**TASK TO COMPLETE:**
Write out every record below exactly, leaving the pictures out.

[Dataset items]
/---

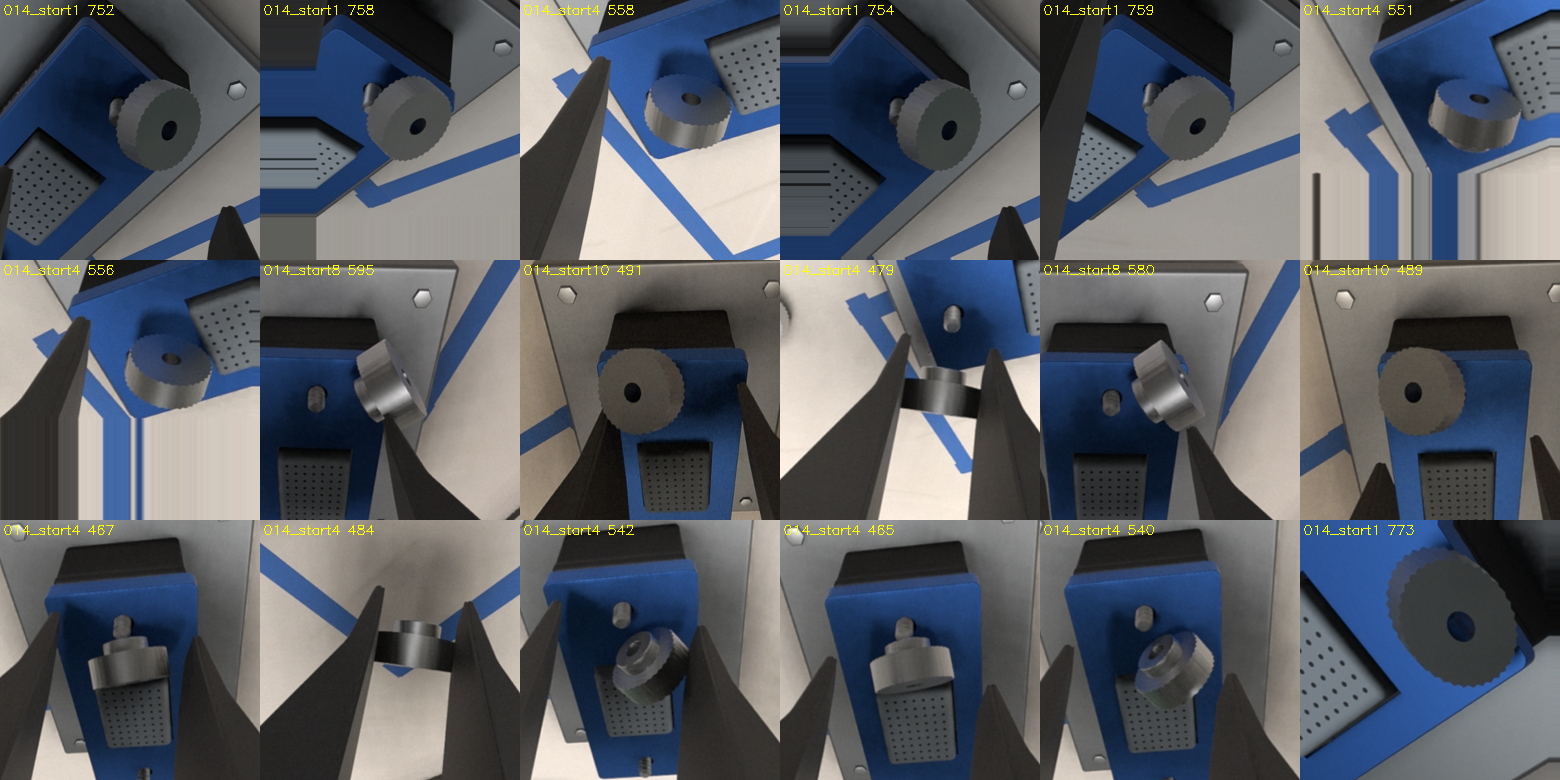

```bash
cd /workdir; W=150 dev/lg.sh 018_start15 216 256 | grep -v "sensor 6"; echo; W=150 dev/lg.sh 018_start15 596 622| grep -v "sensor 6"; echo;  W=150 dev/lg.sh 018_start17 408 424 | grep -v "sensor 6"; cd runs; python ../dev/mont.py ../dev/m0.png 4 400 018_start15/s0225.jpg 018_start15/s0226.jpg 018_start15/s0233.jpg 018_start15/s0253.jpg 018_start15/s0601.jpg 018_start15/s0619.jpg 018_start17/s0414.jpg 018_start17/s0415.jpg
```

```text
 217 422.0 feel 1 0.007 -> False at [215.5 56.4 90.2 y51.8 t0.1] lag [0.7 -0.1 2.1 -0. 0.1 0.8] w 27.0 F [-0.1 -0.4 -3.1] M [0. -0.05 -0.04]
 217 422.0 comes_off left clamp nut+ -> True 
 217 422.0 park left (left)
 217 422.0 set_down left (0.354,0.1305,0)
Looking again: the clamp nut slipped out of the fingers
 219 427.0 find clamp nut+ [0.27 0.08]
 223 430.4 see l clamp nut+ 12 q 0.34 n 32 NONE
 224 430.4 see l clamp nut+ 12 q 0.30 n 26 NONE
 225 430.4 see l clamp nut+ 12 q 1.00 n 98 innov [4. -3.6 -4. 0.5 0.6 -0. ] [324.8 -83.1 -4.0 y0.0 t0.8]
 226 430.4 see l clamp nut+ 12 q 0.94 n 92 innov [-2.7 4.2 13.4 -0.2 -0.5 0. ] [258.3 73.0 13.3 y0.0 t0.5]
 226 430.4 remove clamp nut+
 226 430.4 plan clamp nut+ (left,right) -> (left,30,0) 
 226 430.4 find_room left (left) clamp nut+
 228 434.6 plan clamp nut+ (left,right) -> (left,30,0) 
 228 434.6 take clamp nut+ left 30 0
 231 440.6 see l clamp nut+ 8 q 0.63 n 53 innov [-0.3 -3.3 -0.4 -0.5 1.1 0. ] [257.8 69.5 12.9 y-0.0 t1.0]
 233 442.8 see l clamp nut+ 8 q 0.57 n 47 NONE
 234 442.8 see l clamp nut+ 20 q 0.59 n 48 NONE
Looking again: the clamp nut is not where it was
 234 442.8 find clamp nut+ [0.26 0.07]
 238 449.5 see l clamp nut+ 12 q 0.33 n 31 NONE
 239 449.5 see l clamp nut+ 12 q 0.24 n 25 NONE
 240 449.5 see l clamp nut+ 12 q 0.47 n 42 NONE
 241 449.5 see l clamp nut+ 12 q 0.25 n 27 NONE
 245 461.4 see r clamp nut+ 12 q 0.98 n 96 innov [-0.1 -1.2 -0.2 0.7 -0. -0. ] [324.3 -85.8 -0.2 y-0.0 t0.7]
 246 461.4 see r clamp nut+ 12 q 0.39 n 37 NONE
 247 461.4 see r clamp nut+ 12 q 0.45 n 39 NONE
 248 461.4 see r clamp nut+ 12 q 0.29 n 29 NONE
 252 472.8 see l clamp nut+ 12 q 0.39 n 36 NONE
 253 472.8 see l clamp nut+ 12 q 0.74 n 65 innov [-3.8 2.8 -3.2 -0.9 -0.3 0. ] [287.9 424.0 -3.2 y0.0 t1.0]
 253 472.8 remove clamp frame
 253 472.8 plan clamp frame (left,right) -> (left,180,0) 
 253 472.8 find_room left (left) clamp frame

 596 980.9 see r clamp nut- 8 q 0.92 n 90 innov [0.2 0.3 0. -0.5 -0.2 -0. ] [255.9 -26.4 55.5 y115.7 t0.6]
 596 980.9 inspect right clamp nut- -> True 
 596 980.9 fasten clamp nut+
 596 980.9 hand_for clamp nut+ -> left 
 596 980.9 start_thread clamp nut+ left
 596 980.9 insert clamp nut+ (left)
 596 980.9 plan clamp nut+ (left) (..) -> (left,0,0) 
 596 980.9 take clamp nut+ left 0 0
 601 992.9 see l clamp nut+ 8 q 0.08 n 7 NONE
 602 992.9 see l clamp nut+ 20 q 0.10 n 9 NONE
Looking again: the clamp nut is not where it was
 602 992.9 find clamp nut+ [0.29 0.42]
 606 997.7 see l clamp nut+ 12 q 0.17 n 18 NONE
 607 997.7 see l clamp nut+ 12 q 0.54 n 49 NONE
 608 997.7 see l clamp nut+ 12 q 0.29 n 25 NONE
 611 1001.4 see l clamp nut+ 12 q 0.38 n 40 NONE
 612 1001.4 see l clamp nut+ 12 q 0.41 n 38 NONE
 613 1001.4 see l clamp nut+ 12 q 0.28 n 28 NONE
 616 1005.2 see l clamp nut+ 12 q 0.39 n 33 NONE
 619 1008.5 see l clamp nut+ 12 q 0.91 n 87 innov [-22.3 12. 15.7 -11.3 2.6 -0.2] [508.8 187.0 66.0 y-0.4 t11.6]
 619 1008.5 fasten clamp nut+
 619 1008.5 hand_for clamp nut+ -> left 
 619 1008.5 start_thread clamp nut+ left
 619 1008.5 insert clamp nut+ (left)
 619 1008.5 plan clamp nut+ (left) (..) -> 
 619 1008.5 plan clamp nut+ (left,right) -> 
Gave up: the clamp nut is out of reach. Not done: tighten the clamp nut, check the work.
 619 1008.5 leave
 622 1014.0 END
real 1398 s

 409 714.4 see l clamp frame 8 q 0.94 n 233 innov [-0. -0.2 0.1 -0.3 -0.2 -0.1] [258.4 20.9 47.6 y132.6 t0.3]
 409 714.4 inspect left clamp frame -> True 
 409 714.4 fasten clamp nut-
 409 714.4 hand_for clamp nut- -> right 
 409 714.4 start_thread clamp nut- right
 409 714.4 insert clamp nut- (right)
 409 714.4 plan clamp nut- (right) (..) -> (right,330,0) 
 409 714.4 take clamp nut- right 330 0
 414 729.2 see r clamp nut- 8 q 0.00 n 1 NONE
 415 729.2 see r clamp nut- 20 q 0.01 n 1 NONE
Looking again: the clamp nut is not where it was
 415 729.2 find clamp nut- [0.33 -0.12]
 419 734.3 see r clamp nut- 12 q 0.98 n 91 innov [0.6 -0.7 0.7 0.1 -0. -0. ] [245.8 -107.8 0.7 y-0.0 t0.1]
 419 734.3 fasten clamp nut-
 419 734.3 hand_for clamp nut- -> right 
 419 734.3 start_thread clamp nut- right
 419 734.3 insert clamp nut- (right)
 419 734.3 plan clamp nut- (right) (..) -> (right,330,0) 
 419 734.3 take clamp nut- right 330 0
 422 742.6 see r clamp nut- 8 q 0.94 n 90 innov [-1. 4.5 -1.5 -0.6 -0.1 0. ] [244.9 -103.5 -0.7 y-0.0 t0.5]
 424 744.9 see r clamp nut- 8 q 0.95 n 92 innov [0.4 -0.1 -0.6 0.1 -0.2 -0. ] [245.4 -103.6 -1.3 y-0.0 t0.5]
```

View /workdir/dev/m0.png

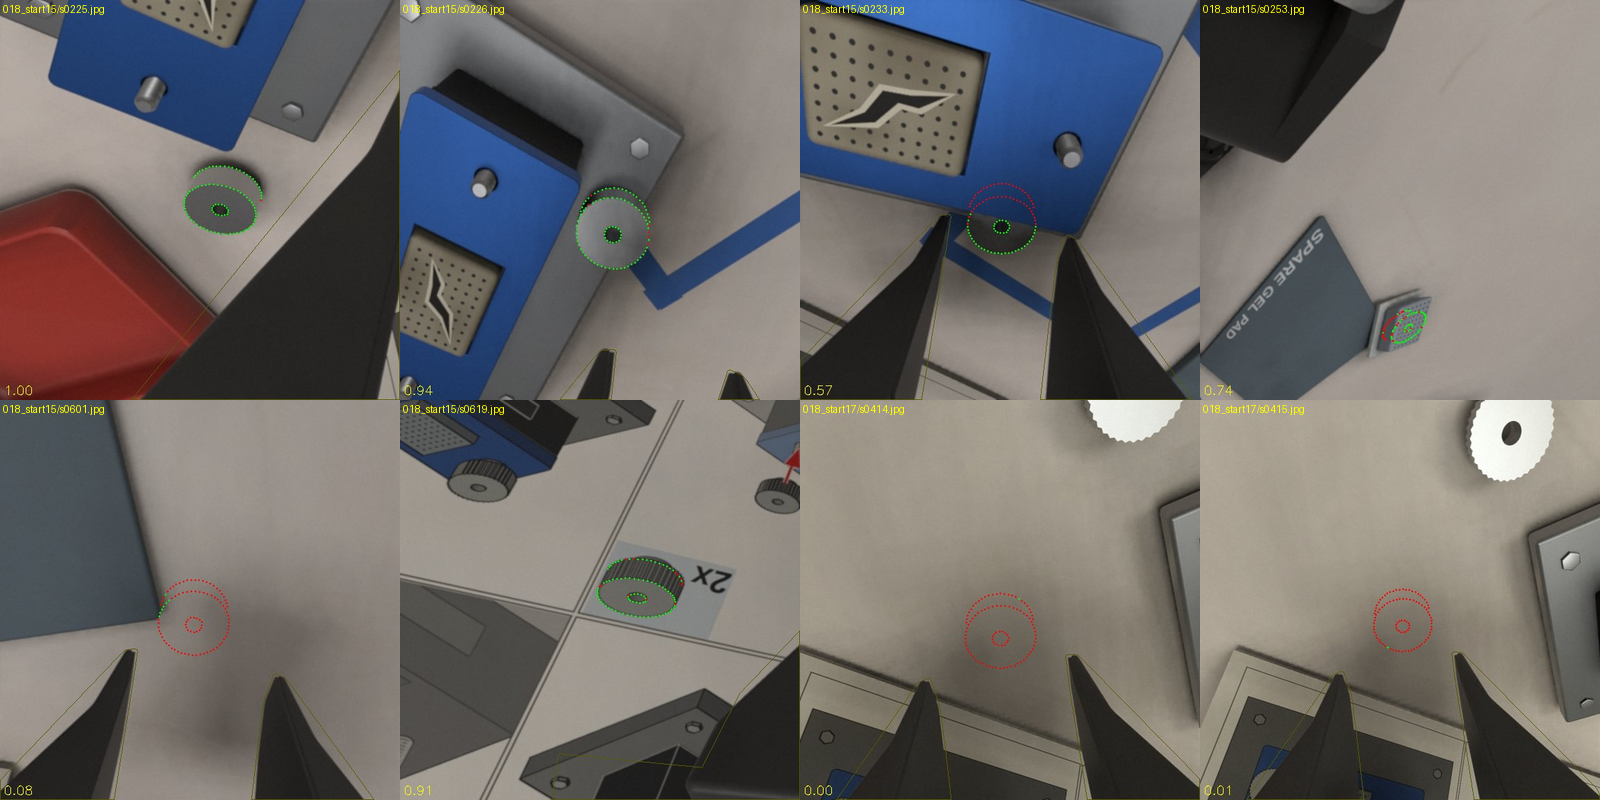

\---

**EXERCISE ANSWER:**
```bash
cd /workdir; W=150 dev/lg.sh 018_start15 216 256 | grep -v "sensor 6"; echo; W=150 dev/lg.sh 018_start15 596 622| grep -v "sensor 6"; echo;  W=150 dev/lg.sh 018_start17 408 424 | grep -v "sensor 6"; cd runs; python ../dev/mont.py ../dev/m0.png 4 400 018_start15/s0225.jpg 018_start15/s0226.jpg 018_start15/s0233.jpg 018_start15/s0253.jpg 018_start15/s0601.jpg 018_start15/s0619.jpg 018_start17/s0414.jpg 018_start17/s0415.jpg
```

```text
 217 422.0 feel 1 0.007 -> False at [215.5 56.4 90.2 y51.8 t0.1] lag [0.7 -0.1 2.1 -0. 0.1 0.8] w 27.0 F [-0.1 -0.4 -3.1] M [0. -0.05 -0.04]
 217 422.0 comes_off left clamp nut+ -> True 
 217 422.0 park left (left)
 217 422.0 set_down left (0.354,0.1305,0)
Looking again: the clamp nut slipped out of the fingers
 219 427.0 find clamp nut+ [0.27 0.08]
 223 430.4 see l clamp nut+ 12 q 0.34 n 32 NONE
 224 430.4 see l clamp nut+ 12 q 0.30 n 26 NONE
 225 430.4 see l clamp nut+ 12 q 1.00 n 98 innov [4. -3.6 -4. 0.5 0.6 -0. ] [324.8 -83.1 -4.0 y0.0 t0.8]
 226 430.4 see l clamp nut+ 12 q 0.94 n 92 innov [-2.7 4.2 13.4 -0.2 -0.5 0. ] [258.3 73.0 13.3 y0.0 t0.5]
 226 430.4 remove clamp nut+
 226 430.4 plan clamp nut+ (left,right) -> (left,30,0) 
 226 430.4 find_room left (left) clamp nut+
 228 434.6 plan clamp nut+ (left,right) -> (left,30,0) 
 228 434.6 take clamp nut+ left 30 0
 231 440.6 see l clamp nut+ 8 q 0.63 n 53 innov [-0.3 -3.3 -0.4 -0.5 1.1 0. ] [257.8 69.5 12.9 y-0.0 t1.0]
 233 442.8 see l clamp nut+ 8 q 0.57 n 47 NONE
 234 442.8 see l clamp nut+ 20 q 0.59 n 48 NONE
Looking again: the clamp nut is not where it was
 234 442.8 find clamp nut+ [0.26 0.07]
 238 449.5 see l clamp nut+ 12 q 0.33 n 31 NONE
 239 449.5 see l clamp nut+ 12 q 0.24 n 25 NONE
 240 449.5 see l clamp nut+ 12 q 0.47 n 42 NONE
 241 449.5 see l clamp nut+ 12 q 0.25 n 27 NONE
 245 461.4 see r clamp nut+ 12 q 0.98 n 96 innov [-0.1 -1.2 -0.2 0.7 -0. -0. ] [324.3 -85.8 -0.2 y-0.0 t0.7]
 246 461.4 see r clamp nut+ 12 q 0.39 n 37 NONE
 247 461.4 see r clamp nut+ 12 q 0.45 n 39 NONE
 248 461.4 see r clamp nut+ 12 q 0.29 n 29 NONE
 252 472.8 see l clamp nut+ 12 q 0.39 n 36 NONE
 253 472.8 see l clamp nut+ 12 q 0.74 n 65 innov [-3.8 2.8 -3.2 -0.9 -0.3 0. ] [287.9 424.0 -3.2 y0.0 t1.0]
 253 472.8 remove clamp frame
 253 472.8 plan clamp frame (left,right) -> (left,180,0) 
 253 472.8 find_room left (left) clamp frame

 596 980.9 see r clamp nut- 8 q 0.92 n 90 innov [0.2 0.3 0. -0.5 -0.2 -0. ] [255.9 -26.4 55.5 y115.7 t0.6]
 596 980.9 inspect right clamp nut- -> True 
 596 980.9 fasten clamp nut+
 596 980.9 hand_for clamp nut+ -> left 
 596 980.9 start_thread clamp nut+ left
 596 980.9 insert clamp nut+ (left)
 596 980.9 plan clamp nut+ (left) (..) -> (left,0,0) 
 596 980.9 take clamp nut+ left 0 0
 601 992.9 see l clamp nut+ 8 q 0.08 n 7 NONE
 602 992.9 see l clamp nut+ 20 q 0.10 n 9 NONE
Looking again: the clamp nut is not where it was
 602 992.9 find clamp nut+ [0.29 0.42]
 606 997.7 see l clamp nut+ 12 q 0.17 n 18 NONE
 607 997.7 see l clamp nut+ 12 q 0.54 n 49 NONE
 608 997.7 see l clamp nut+ 12 q 0.29 n 25 NONE
 611 1001.4 see l clamp nut+ 12 q 0.38 n 40 NONE
 612 1001.4 see l clamp nut+ 12 q 0.41 n 38 NONE
 613 1001.4 see l clamp nut+ 12 q 0.28 n 28 NONE
 616 1005.2 see l clamp nut+ 12 q 0.39 n 33 NONE
 619 1008.5 see l clamp nut+ 12 q 0.91 n 87 innov [-22.3 12. 15.7 -11.3 2.6 -0.2] [508.8 187.0 66.0 y-0.4 t11.6]
 619 1008.5 fasten clamp nut+
 619 1008.5 hand_for clamp nut+ -> left 
 619 1008.5 start_thread clamp nut+ left
 619 1008.5 insert clamp nut+ (left)
 619 1008.5 plan clamp nut+ (left) (..) -> 
 619 1008.5 plan clamp nut+ (left,right) -> 
Gave up: the clamp nut is out of reach. Not done: tighten the clamp nut, check the work.
 619 1008.5 leave
 622 1014.0 END
real 1398 s

 409 714.4 see l clamp frame 8 q 0.94 n 233 innov [-0. -0.2 0.1 -0.3 -0.2 -0.1] [258.4 20.9 47.6 y132.6 t0.3]
 409 714.4 inspect left clamp frame -> True 
 409 714.4 fasten clamp nut-
 409 714.4 hand_for clamp nut- -> right 
 409 714.4 start_thread clamp nut- right
 409 714.4 insert clamp nut- (right)
 409 714.4 plan clamp nut- (right) (..) -> (right,330,0) 
 409 714.4 take clamp nut- right 330 0
 414 729.2 see r clamp nut- 8 q 0.00 n 1 NONE
 415 729.2 see r clamp nut- 20 q 0.01 n 1 NONE
Looking again: the clamp nut is not where it was
 415 729.2 find clamp nut- [0.33 -0.12]
 419 734.3 see r clamp nut- 12 q 0.98 n 91 innov [0.6 -0.7 0.7 0.1 -0. -0. ] [245.8 -107.8 0.7 y-0.0 t0.1]
 419 734.3 fasten clamp nut-
 419 734.3 hand_for clamp nut- -> right 
 419 734.3 start_thread clamp nut- right
 419 734.3 insert clamp nut- (right)
 419 734.3 plan clamp nut- (right) (..) -> (right,330,0) 
 419 734.3 take clamp nut- right 330 0
 422 742.6 see r clamp nut- 8 q 0.94 n 90 innov [-1. 4.5 -1.5 -0.6 -0.1 0. ] [244.9 -103.5 -0.7 y-0.0 t0.5]
 424 744.9 see r clamp nut- 8 q 0.95 n 92 innov [0.4 -0.1 -0.6 0.1 -0.2 -0. ] [245.4 -103.6 -1.3 y-0.0 t0.5]
```

View /workdir/dev/m0.png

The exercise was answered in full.